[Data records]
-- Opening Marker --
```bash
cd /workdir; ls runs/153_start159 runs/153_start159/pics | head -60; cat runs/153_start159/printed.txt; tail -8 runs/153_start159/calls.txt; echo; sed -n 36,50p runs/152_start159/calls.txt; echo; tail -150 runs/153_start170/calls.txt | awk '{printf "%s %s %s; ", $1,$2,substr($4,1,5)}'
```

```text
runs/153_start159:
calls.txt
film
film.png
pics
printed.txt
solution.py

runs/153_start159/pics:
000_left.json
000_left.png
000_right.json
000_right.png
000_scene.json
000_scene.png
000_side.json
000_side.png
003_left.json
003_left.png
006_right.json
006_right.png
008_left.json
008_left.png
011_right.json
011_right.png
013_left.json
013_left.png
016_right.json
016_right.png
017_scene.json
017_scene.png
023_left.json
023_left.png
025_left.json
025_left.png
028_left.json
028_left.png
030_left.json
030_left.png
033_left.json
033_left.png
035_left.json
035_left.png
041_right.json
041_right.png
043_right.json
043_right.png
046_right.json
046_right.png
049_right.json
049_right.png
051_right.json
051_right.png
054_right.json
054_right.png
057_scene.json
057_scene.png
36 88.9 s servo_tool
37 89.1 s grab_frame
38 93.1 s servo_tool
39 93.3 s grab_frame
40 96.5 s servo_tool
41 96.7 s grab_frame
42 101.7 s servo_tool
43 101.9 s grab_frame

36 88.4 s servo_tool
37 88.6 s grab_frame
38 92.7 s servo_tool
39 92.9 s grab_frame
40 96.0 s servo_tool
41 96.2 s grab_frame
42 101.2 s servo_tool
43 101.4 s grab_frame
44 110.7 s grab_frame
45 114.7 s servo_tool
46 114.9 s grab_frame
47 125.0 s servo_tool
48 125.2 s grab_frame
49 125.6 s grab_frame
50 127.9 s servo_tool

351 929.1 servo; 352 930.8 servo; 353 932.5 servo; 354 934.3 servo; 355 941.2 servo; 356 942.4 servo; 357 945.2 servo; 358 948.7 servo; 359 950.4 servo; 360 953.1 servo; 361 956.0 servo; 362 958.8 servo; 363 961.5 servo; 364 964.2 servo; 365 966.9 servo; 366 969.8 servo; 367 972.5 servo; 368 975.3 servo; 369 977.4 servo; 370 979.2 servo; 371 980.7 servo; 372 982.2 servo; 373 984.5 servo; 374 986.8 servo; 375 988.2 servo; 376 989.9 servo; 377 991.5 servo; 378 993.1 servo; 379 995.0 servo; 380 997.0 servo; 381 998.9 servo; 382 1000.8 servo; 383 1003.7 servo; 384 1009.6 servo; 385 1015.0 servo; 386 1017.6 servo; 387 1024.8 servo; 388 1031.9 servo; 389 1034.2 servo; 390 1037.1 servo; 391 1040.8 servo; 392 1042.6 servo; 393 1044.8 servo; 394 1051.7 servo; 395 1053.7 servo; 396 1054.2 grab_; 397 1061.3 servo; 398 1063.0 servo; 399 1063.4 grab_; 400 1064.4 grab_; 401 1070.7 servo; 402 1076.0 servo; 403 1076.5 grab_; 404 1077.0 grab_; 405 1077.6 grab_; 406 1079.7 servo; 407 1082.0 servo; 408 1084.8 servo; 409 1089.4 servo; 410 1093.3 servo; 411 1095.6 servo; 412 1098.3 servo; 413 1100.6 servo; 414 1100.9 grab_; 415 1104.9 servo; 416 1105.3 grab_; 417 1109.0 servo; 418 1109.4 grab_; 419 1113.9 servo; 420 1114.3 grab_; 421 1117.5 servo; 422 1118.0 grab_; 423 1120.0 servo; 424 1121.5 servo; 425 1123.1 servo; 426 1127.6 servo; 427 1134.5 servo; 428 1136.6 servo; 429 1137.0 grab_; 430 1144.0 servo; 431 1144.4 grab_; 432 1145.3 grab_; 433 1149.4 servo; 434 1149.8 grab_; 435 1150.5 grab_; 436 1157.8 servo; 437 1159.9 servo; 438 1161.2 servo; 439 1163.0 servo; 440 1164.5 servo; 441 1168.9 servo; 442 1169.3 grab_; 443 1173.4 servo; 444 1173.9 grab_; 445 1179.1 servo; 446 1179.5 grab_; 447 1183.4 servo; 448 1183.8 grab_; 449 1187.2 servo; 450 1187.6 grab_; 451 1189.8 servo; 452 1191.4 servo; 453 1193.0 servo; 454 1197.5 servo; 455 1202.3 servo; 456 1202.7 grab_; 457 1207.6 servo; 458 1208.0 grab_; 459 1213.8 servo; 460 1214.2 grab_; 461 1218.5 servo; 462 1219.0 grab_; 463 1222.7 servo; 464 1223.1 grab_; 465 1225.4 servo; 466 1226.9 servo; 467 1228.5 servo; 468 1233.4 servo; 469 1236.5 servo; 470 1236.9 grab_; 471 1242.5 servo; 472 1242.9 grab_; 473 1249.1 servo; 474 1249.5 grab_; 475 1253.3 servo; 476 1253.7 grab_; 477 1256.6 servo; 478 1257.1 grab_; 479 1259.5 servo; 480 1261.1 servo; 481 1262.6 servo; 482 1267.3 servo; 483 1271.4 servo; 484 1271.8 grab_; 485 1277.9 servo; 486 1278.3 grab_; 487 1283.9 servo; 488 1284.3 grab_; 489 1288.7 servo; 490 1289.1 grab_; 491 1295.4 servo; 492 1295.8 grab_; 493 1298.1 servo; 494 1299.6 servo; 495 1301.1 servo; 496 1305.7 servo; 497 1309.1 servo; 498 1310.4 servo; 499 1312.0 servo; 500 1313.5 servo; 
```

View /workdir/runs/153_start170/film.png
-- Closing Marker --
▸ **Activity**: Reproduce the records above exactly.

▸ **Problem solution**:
```bash
cd /workdir; ls runs/153_start159 runs/153_start159/pics | head -60; cat runs/153_start159/printed.txt; tail -8 runs/153_start159/calls.txt; echo; sed -n 36,50p runs/152_start159/calls.txt; echo; tail -150 runs/153_start170/calls.txt | awk '{printf "%s %s %s; ", $1,$2,substr($4,1,5)}'
```

```text
runs/153_start159:
calls.txt
film
film.png
pics
printed.txt
solution.py

runs/153_start159/pics:
000_left.json
000_left.png
000_right.json
000_right.png
000_scene.json
000_scene.png
000_side.json
000_side.png
003_left.json
003_left.png
006_right.json
006_right.png
008_left.json
008_left.png
011_right.json
011_right.png
013_left.json
013_left.png
016_right.json
016_right.png
017_scene.json
017_scene.png
023_left.json
023_left.png
025_left.json
025_left.png
028_left.json
028_left.png
030_left.json
030_left.png
033_left.json
033_left.png
035_left.json
035_left.png
041_right.json
041_right.png
043_right.json
043_right.png
046_right.json
046_right.png
049_right.json
049_right.png
051_right.json
051_right.png
054_right.json
054_right.png
057_scene.json
057_scene.png
36 88.9 s servo_tool
37 89.1 s grab_frame
38 93.1 s servo_tool
39 93.3 s grab_frame
40 96.5 s servo_tool
41 96.7 s grab_frame
42 101.7 s servo_tool
43 101.9 s grab_frame

36 88.4 s servo_tool
37 88.6 s grab_frame
38 92.7 s servo_tool
39 92.9 s grab_frame
40 96.0 s servo_tool
41 96.2 s grab_frame
42 101.2 s servo_tool
43 101.4 s grab_frame
44 110.7 s grab_frame
45 114.7 s servo_tool
46 114.9 s grab_frame
47 125.0 s servo_tool
48 125.2 s grab_frame
49 125.6 s grab_frame
50 127.9 s servo_tool

351 929.1 servo; 352 930.8 servo; 353 932.5 servo; 354 934.3 servo; 355 941.2 servo; 356 942.4 servo; 357 945.2 servo; 358 948.7 servo; 359 950.4 servo; 360 953.1 servo; 361 956.0 servo; 362 958.8 servo; 363 961.5 servo; 364 964.2 servo; 365 966.9 servo; 366 969.8 servo; 367 972.5 servo; 368 975.3 servo; 369 977.4 servo; 370 979.2 servo; 371 980.7 servo; 372 982.2 servo; 373 984.5 servo; 374 986.8 servo; 375 988.2 servo; 376 989.9 servo; 377 991.5 servo; 378 993.1 servo; 379 995.0 servo; 380 997.0 servo; 381 998.9 servo; 382 1000.8 servo; 383 1003.7 servo; 384 1009.6 servo; 385 1015.0 servo; 386 1017.6 servo; 387 1024.8 servo; 388 1031.9 servo; 389 1034.2 servo; 390 1037.1 servo; 391 1040.8 servo; 392 1042.6 servo; 393 1044.8 servo; 394 1051.7 servo; 395 1053.7 servo; 396 1054.2 grab_; 397 1061.3 servo; 398 1063.0 servo; 399 1063.4 grab_; 400 1064.4 grab_; 401 1070.7 servo; 402 1076.0 servo; 403 1076.5 grab_; 404 1077.0 grab_; 405 1077.6 grab_; 406 1079.7 servo; 407 1082.0 servo; 408 1084.8 servo; 409 1089.4 servo; 410 1093.3 servo; 411 1095.6 servo; 412 1098.3 servo; 413 1100.6 servo; 414 1100.9 grab_; 415 1104.9 servo; 416 1105.3 grab_; 417 1109.0 servo; 418 1109.4 grab_; 419 1113.9 servo; 420 1114.3 grab_; 421 1117.5 servo; 422 1118.0 grab_; 423 1120.0 servo; 424 1121.5 servo; 425 1123.1 servo; 426 1127.6 servo; 427 1134.5 servo; 428 1136.6 servo; 429 1137.0 grab_; 430 1144.0 servo; 431 1144.4 grab_; 432 1145.3 grab_; 433 1149.4 servo; 434 1149.8 grab_; 435 1150.5 grab_; 436 1157.8 servo; 437 1159.9 servo; 438 1161.2 servo; 439 1163.0 servo; 440 1164.5 servo; 441 1168.9 servo; 442 1169.3 grab_; 443 1173.4 servo; 444 1173.9 grab_; 445 1179.1 servo; 446 1179.5 grab_; 447 1183.4 servo; 448 1183.8 grab_; 449 1187.2 servo; 450 1187.6 grab_; 451 1189.8 servo; 452 1191.4 servo; 453 1193.0 servo; 454 1197.5 servo; 455 1202.3 servo; 456 1202.7 grab_; 457 1207.6 servo; 458 1208.0 grab_; 459 1213.8 servo; 460 1214.2 grab_; 461 1218.5 servo; 462 1219.0 grab_; 463 1222.7 servo; 464 1223.1 grab_; 465 1225.4 servo; 466 1226.9 servo; 467 1228.5 servo; 468 1233.4 servo; 469 1236.5 servo; 470 1236.9 grab_; 471 1242.5 servo; 472 1242.9 grab_; 473 1249.1 servo; 474 1249.5 grab_; 475 1253.3 servo; 476 1253.7 grab_; 477 1256.6 servo; 478 1257.1 grab_; 479 1259.5 servo; 480 1261.1 servo; 481 1262.6 servo; 482 1267.3 servo; 483 1271.4 servo; 484 1271.8 grab_; 485 1277.9 servo; 486 1278.3 grab_; 487 1283.9 servo; 488 1284.3 grab_; 489 1288.7 servo; 490 1289.1 grab_; 491 1295.4 servo; 492 1295.8 grab_; 493 1298.1 servo; 494 1299.6 servo; 495 1301.1 servo; 496 1305.7 servo; 497 1309.1 servo; 498 1310.4 servo; 499 1312.0 servo; 500 1313.5 servo; 
```

View /workdir/runs/153_start170/film.png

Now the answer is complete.